The Medical Marijuana Magazine


Federal Judge Permits Continued Distribution of Medical Marijuana in Northern California


Associated Press Writer

Monday, August 31, 1998

Breaking News Sections

(08-31) 21:20 EDT SAN FRANCISCO (AP) -- A federal judge on Monday rejected Oakland's attempt to shield its medical marijuana club from federal drug laws by making it part of city government, but refused to order the immediate shutdown of clubs in Oakland and two other cities.

Instead, U.S. District Judge Charles Breyer said he may allow a jury to decide whether patients at the clubs need marijuana to relieve pain and survive treatment for cancer, AIDS and other illnesses.

Breyer rejected both a request by the Oakland Cannabis Buyers' Cooperative to dismiss the federal government's suit and a motion by the government to declare the clubs in contempt of court and close them without a trial. The other two clubs are in Ukiah and the Marin County community of Fairfax.
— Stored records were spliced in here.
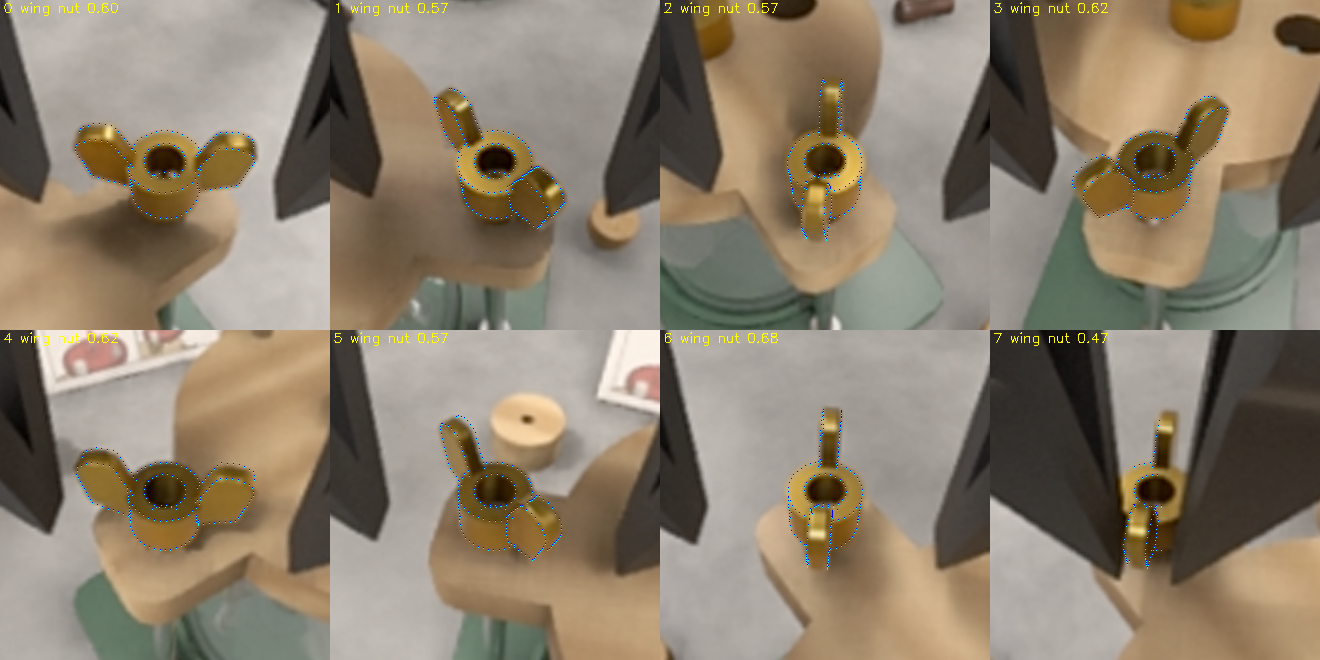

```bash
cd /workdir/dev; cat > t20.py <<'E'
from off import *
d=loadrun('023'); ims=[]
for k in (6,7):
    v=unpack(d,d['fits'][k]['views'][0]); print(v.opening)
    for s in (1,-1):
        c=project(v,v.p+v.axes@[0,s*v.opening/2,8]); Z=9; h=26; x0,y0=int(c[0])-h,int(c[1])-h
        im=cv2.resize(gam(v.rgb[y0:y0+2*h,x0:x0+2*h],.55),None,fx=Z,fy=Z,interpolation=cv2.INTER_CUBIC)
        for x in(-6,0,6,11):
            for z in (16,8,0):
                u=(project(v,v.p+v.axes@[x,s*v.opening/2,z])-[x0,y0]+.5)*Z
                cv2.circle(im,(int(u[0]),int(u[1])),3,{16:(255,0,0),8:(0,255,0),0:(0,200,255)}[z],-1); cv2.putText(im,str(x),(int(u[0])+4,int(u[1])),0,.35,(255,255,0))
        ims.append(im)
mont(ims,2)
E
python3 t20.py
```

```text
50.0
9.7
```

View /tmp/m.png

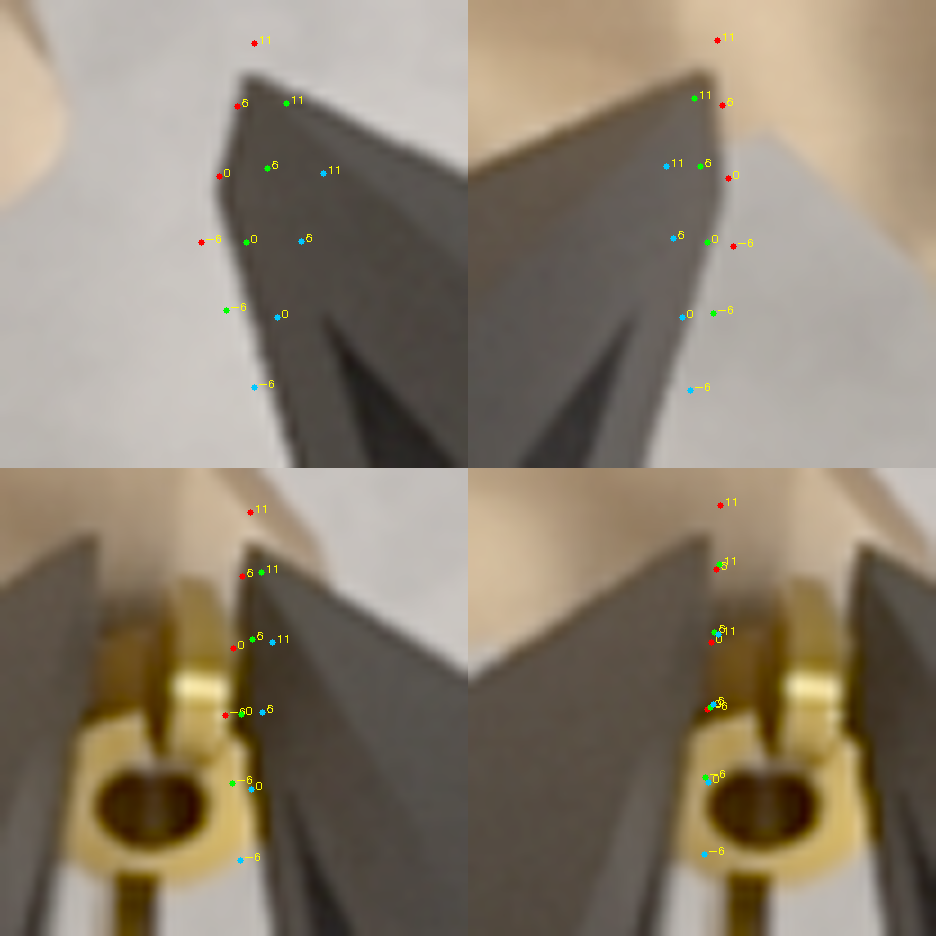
The judge tentatively scheduled a hearing Sept. 28 on whether there should be a trial, and allowed the clubs to remain open at least until then.

The clubs sprang up around California after passage of Proposition 215, the November 1996 initiative that allows seriously ill patients to grow and use marijuana for pain relief, with a doctor's recommendation, without being prosecuted under state law.

But many of the clubs have been shut down through the efforts of Attorney General Dan Lungren, who obtained state court rulings limiting the scope of Proposition 215, and the Clinton administration's Justice Department, which sued six clubs to enforce federal laws against marijuana distribution.

Breyer issued an injunction in May prohibiting the six Northern California clubs from distributing marijuana while the government's suit was pending.

Three of the clubs have remained open, including the Oakland club, which claims 2,000 members.

``We're going to remain open,'' the club's director, Jeff Jones, said after Monday's hearing. ``We feel what we're doing is a necessity to these patients.''

The club had hoped to win immunity from federal prosecution as a result of Oakland's apparently unprecedented action Aug. 13, previously authorized by the City Council, declaring club officials to be city agents who were distributing marijuana to patients on the city's behalf.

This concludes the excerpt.